Yasemin Güler
Yasemin Güler
e-posta: YAZARIN TÜM YAZILARI

Yeni hukuk sistemi yükleniyor!

Belediye başkan adayları ve belediye meclis üyeleri için son kararlarını veren siyasi partilerde ortalık yangın yeriyken, hatta özellikle belediye meclis üyeliklerinde istediklerini alamayan gruplar arasında zaman zaman gerginliklerin yaşandığı söylenirken, bir yandan da ülkenin idare biçimi ile ilgili ciddi tartışmalar yaşıyoruz.

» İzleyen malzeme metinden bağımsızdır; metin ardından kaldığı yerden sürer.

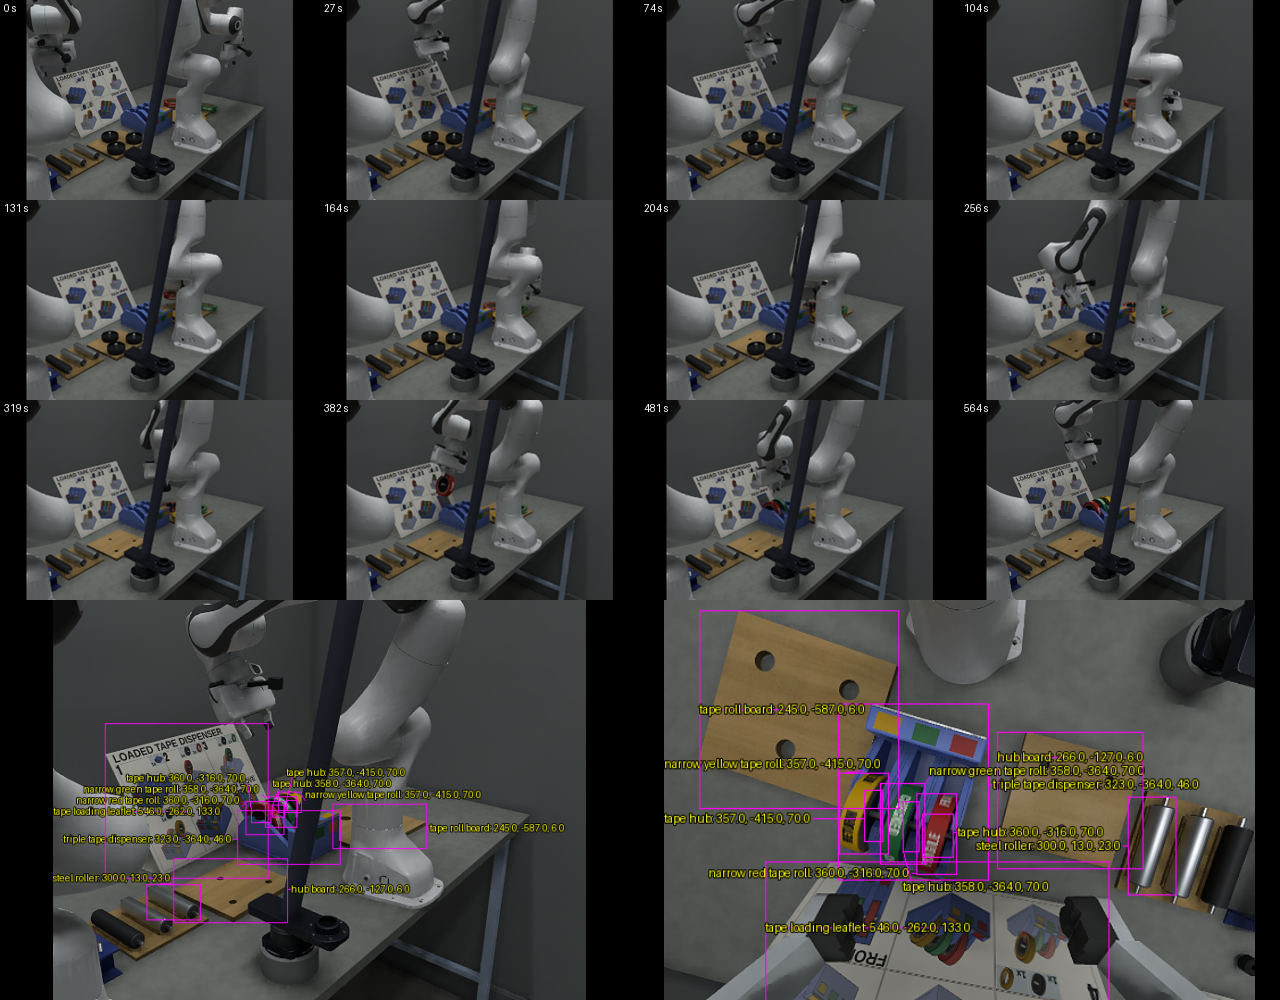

Anayasa Mahkemesinin kararlarını tartışıyoruz misal, hatta tartışmıyoruz, bu kararlar resmen içimize sinmiyor ve uygulamıyoruz da verilen kararları. Üstüne üstük yargının iki önemli kurumunu birbirine katıyoruz.

Sonra da yerine istediğimiz şeyin adını bir türlü koyamıyoruz. Daha doğrusu bu adı çoktan koyduk da mevcut durumda, içinde bulunduğumuz topraklar üzerinde dillendirildiğinde nasıl tepkiler alırız kısmı kafa karıştırıyor.

Durumun tam da burasındayız gibi geliyor bana.

Birkaç sosyal deney yapıp, toplumu mevcut tartışmaya alıştırıp, yeni bir anayasa yapmak fikrini de ısıtıp ısıtıp getirerekten çok da güzel toparlarız, kimsenin de ruhu duymaz…

Tam olarak kazandaki su soğukken kazana koyulup, altındaki ateş yandıkça ısınan suyun rehavetine kapılıp, haşlanmak üzere olduğunu haşlanmadan birkaç dakika önce anlayan zavallı kurbağaların akıbetine benziyor hızla yaklaşan senaryo.

Sosyal medya üzerinde büyütülüp köpürtülerek yaşanan, avukat Feyza Altun’un sosyal medyada kullandığı bazı sözler nedeniyle hakkında soruşturma açılmasına, gözaltına alınmasına, evinin aranmasına kadar uzanan olay böyle bir sosyal deney için epey uygundu.

‘Konuya kimler nasıl tepkiler verecek? Laiklik ve şeriat savunucuları arasında neler yaşanacak?’ sorularının yanıtları hep bu deney sayesinde mikro ölçekte alınmış oldu gibi geliyor bana.

Altun’un paylaşımında küfür çağrıştıran ifadelere yer vermesi ayrı bir şey, bu ifadeler nedeniyle gözaltına alınması, hakkında soruşturma açılması ve evinin aranması, hatta tutuklanma talebiyle mahkemeye sevk edilmesi başka bir şey.

Küfür ya da hakaret suçu işlendiyse, muhataplar şikayetçi olur, soruşturma açılır, kişi savcılığa ifadeye vermeye çağırılır, sonrasında savcı gerek görürse hakaret davası açar. Kanunlar net olarak bunu söyler.

Hakarette bulunan ifade vermeye gelmez ise ifadesi zorla mahkemeye getirilerek alınır.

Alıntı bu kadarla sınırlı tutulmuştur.